[chronique BD] Blonde platine

Blonde platine / Adrian Tomine (2001)
Blonde platine / Adrian Tomine (2011)

Né en 1974 à Sacramento, Adrian Tomine publie dès l’âge de 16 ans son propre fanzine Optic Nerve, photocopié et laissé en dépôt-vente chez des libraires BD pour le prix exorbitant d’un dollar. Malgré cette première expérience éditoriale vouée à l’échec commercial, le jeune américain d’origine japonaise persévère et progresse vite, très vite. Sept numéros et trois ans plus tard, les ventes atteignent 6000 exemplaires, et Tomine, alors étudiant en littérature à Berkeley, est débauché par l’excellent éditeur québécois Drawn and Quarterly. C’est chez lui que paraissait en 2003 la première édition de Blonde Platine, recueil de quatre histoires douces-amères en forme de chroniques intimes qui touchent à l’universel. Construites sur des trames quasi-sociologiques et comportementales, ces tragédies minuscules témoignent d’une grande acuité et d’un sens aigu de l’observation, ainsi qu’une parfaite maitrise de la narration graphique jouant habilement des ellipses et des silences.
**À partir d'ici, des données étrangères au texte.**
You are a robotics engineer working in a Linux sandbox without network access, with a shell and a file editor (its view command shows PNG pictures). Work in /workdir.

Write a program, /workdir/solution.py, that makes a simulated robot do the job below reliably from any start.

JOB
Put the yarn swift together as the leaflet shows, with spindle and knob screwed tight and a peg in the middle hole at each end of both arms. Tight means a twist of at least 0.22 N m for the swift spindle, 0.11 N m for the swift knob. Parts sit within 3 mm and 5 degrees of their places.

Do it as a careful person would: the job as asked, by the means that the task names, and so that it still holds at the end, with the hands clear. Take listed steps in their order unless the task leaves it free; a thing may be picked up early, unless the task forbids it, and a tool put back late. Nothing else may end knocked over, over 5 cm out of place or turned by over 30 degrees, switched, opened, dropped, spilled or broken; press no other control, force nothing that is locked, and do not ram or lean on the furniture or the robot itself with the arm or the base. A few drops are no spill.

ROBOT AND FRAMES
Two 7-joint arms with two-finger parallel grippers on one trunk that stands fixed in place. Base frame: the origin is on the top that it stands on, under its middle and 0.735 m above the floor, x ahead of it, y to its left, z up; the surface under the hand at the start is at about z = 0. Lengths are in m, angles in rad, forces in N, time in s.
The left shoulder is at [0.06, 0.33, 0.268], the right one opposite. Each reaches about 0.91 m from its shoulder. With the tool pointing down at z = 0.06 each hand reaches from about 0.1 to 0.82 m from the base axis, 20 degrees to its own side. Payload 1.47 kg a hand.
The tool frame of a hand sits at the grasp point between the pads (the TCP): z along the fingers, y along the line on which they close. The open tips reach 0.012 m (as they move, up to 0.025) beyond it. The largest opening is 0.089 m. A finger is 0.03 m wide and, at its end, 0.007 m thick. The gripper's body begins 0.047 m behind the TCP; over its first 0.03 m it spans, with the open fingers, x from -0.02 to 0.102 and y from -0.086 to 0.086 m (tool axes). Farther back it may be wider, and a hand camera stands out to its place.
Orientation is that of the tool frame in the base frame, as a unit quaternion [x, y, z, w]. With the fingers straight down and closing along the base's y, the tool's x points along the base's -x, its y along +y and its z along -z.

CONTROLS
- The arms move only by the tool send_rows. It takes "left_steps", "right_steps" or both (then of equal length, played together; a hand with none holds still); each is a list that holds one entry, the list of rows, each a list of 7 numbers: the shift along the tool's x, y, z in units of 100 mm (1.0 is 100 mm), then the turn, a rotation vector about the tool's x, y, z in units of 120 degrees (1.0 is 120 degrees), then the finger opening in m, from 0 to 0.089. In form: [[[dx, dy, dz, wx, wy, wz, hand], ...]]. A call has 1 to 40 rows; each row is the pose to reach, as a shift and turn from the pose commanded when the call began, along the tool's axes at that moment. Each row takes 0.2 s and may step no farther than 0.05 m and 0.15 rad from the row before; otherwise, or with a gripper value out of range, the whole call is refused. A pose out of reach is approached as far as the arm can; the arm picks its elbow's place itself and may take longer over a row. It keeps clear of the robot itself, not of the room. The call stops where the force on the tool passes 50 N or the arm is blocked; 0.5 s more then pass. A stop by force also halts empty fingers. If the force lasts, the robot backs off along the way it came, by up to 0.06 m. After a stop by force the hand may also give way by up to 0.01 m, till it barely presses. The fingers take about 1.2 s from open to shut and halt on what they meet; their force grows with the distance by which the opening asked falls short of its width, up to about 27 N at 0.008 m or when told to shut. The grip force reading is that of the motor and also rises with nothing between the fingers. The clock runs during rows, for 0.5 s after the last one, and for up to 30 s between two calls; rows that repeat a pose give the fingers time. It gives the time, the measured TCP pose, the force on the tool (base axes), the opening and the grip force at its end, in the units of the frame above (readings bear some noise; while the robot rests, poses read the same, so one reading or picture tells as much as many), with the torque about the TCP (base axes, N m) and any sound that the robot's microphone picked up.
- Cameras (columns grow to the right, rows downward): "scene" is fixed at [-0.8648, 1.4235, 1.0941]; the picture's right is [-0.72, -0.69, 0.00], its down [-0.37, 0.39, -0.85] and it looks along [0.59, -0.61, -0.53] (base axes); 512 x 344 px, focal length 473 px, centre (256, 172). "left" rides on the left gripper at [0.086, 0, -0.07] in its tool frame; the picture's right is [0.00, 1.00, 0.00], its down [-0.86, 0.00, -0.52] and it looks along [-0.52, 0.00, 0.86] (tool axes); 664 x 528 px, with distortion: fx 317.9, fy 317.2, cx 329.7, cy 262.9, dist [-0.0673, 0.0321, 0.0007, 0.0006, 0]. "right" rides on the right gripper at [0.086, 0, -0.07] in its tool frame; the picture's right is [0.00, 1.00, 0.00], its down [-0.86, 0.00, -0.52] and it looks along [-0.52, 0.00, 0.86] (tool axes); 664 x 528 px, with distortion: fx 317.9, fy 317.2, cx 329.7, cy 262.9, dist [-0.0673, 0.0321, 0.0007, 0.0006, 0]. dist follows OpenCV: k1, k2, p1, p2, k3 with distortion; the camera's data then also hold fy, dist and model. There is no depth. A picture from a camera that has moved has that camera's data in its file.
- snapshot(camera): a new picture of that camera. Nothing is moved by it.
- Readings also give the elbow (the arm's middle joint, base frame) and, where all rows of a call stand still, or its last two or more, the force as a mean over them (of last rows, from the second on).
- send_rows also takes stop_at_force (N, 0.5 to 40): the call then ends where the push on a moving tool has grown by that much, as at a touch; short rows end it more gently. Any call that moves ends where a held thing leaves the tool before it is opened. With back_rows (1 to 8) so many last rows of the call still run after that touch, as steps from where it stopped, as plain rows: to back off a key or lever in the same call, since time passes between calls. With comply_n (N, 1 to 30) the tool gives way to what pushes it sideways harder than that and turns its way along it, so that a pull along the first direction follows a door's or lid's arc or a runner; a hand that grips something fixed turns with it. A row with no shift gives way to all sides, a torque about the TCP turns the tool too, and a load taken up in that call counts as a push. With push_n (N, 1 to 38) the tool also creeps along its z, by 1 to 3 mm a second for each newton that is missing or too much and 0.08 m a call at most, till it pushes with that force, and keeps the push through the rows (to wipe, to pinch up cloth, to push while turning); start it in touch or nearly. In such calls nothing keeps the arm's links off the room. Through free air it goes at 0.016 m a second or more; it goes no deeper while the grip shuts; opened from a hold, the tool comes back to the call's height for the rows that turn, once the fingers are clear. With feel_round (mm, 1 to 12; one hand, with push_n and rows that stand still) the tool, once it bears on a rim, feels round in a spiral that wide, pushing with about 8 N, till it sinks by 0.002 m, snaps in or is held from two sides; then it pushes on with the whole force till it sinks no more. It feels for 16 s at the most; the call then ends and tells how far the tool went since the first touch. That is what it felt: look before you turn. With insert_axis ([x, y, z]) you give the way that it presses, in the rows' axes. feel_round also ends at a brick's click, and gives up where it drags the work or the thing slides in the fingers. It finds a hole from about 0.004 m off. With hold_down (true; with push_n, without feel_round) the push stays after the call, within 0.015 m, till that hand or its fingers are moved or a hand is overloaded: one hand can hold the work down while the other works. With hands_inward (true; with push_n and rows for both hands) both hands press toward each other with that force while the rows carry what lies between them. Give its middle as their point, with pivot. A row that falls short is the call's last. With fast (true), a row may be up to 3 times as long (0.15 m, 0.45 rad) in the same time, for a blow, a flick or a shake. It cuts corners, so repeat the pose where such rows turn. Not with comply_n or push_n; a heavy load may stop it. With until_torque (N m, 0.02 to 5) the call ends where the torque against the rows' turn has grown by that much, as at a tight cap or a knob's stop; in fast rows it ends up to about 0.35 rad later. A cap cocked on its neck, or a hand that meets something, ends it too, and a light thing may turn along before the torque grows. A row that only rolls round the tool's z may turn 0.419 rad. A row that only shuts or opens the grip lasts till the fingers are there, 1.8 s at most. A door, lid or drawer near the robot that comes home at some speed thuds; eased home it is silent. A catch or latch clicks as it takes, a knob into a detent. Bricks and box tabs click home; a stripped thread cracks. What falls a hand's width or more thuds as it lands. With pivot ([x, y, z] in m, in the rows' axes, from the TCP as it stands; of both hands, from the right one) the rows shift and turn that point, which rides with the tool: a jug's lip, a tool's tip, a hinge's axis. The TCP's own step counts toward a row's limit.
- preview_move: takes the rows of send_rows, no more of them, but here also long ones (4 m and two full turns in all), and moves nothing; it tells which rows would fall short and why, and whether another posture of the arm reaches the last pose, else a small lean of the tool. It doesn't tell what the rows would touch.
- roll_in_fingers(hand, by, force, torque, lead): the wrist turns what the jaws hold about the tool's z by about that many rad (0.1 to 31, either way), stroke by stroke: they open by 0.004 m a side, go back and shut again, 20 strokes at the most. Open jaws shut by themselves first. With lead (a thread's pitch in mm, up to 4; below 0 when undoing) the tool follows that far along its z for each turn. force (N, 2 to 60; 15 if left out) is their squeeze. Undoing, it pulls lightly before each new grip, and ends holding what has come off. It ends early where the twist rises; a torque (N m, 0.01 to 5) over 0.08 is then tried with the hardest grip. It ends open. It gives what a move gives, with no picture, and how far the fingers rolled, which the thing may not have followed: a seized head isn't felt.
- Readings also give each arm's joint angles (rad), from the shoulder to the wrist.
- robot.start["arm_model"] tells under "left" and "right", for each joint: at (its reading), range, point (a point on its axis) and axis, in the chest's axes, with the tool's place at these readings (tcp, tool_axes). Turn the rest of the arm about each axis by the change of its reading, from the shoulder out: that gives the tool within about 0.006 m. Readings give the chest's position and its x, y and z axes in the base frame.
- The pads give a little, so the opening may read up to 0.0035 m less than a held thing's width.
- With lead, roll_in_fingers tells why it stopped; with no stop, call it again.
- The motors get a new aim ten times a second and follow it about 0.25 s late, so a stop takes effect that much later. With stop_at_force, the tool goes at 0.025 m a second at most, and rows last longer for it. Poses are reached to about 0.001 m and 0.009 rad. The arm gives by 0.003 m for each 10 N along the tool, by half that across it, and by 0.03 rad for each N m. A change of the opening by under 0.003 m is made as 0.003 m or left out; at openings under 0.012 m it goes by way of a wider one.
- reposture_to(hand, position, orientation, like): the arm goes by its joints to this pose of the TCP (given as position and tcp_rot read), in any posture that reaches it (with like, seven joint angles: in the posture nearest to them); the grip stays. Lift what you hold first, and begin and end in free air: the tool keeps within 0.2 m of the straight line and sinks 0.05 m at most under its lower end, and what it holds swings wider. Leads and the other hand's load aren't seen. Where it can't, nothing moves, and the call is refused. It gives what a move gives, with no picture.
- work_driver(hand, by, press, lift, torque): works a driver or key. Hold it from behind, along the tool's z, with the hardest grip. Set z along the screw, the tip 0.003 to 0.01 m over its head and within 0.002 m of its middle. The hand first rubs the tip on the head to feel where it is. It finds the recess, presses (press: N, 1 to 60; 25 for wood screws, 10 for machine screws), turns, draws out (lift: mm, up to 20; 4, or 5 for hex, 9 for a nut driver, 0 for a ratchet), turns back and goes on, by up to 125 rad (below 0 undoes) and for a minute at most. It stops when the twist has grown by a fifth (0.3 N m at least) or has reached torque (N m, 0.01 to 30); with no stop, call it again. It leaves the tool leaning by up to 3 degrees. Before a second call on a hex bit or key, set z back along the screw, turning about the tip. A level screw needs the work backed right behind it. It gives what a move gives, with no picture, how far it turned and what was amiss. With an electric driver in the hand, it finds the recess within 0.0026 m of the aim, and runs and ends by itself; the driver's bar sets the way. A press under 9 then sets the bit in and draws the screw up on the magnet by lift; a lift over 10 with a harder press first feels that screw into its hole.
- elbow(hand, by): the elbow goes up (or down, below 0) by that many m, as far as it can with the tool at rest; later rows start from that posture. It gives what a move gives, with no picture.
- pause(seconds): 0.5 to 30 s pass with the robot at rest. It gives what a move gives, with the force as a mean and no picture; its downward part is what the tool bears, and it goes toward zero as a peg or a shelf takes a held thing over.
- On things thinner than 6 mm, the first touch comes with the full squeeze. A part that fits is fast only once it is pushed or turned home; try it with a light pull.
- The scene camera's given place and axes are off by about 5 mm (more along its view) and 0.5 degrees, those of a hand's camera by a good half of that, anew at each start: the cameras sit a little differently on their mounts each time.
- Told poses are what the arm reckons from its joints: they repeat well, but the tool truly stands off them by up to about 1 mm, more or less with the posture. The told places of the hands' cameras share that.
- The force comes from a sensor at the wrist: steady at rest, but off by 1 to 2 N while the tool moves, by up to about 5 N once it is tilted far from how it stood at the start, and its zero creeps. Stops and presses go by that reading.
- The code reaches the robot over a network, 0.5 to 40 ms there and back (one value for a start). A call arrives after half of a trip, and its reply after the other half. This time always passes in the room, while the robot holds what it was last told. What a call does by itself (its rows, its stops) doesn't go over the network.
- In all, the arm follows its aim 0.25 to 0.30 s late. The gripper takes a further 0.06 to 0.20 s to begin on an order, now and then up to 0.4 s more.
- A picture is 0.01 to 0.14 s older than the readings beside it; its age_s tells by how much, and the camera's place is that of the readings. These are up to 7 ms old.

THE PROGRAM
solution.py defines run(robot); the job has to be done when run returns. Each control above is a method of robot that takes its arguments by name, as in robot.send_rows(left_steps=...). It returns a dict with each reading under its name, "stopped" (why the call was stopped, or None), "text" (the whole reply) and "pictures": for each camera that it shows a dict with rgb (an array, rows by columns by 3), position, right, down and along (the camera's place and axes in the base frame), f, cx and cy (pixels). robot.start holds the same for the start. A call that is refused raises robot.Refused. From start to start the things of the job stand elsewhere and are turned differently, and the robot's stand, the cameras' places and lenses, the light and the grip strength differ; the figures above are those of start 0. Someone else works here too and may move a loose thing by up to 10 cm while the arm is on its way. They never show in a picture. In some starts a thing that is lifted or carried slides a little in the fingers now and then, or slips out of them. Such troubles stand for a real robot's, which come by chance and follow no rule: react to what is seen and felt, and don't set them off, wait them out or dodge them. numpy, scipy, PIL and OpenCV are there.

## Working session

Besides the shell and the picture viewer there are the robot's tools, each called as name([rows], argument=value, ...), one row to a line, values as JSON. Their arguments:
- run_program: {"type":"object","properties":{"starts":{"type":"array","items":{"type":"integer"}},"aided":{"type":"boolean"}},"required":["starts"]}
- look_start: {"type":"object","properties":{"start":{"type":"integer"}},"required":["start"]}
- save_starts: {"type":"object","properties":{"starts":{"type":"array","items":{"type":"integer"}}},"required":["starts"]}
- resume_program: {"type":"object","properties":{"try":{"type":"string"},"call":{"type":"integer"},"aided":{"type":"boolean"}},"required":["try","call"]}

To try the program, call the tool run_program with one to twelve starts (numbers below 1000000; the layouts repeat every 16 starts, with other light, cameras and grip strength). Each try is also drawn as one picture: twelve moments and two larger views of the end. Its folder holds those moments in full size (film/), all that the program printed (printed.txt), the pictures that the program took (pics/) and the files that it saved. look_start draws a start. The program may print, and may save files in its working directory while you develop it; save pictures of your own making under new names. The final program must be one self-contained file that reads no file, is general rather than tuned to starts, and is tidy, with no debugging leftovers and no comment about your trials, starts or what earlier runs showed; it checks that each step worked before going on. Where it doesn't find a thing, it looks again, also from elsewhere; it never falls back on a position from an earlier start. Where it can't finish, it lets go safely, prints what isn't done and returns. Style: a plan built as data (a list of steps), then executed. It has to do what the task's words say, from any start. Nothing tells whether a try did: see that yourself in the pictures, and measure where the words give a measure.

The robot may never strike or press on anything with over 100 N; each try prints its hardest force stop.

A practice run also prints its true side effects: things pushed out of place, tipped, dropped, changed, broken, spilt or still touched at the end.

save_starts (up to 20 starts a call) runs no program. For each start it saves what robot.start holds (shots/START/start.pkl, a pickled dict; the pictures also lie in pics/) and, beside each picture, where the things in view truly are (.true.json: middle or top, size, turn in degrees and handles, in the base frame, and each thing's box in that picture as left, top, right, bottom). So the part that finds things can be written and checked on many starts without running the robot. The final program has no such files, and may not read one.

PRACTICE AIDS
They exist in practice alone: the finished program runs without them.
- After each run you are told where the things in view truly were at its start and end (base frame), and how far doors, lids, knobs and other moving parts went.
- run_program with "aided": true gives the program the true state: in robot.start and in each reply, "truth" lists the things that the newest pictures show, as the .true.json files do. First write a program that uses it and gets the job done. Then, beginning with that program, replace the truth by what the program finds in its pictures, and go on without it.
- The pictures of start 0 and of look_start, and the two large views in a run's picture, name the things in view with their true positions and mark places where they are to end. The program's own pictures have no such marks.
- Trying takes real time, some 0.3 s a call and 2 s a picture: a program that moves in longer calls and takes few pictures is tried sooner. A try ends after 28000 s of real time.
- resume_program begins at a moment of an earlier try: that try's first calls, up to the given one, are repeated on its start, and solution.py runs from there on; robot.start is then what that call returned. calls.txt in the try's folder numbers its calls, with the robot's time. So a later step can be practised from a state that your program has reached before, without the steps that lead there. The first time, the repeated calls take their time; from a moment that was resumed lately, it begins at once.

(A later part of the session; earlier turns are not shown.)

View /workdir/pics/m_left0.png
Quelque part entre Houellebecq et Raymond Carver pour la finesse et la noirceur du regard, Tomine ausculte les rapports sociaux avec la lucidité d’un entomologiste compatissant, en maintenant surtout sa focale dirigée vers la solitude, l’asociabilité, la normalité, la misère affective et sexuelle ou les orientations encore floues, la parenthèse largement extensible entre adolescence et âge adulte, ou la famille dysfonctionnelle et pourvoyeuse d’angoisses et névroses plus que de réconfort et de sérénité.

Ces quatre nouvelles réalistes et subtiles dessinent d’un trait épuré, très inspiré de Daniel Clowes, le split screen d’un teen movie intimiste croisant Virgin Suicides et Elephant de Gus Van Sant, ou Extension du Domaine de la Lutte avec Comment Je me suis disputé… (Ma vie sexuelle), pour son étude des difficultés relationnelles modernes et des possibilités ténues d’établir un contact entre disqualifiés du marché de la séduction, avec la sexualité adoptée comme valeur capitaliste par des acteurs aux comportements rationnels.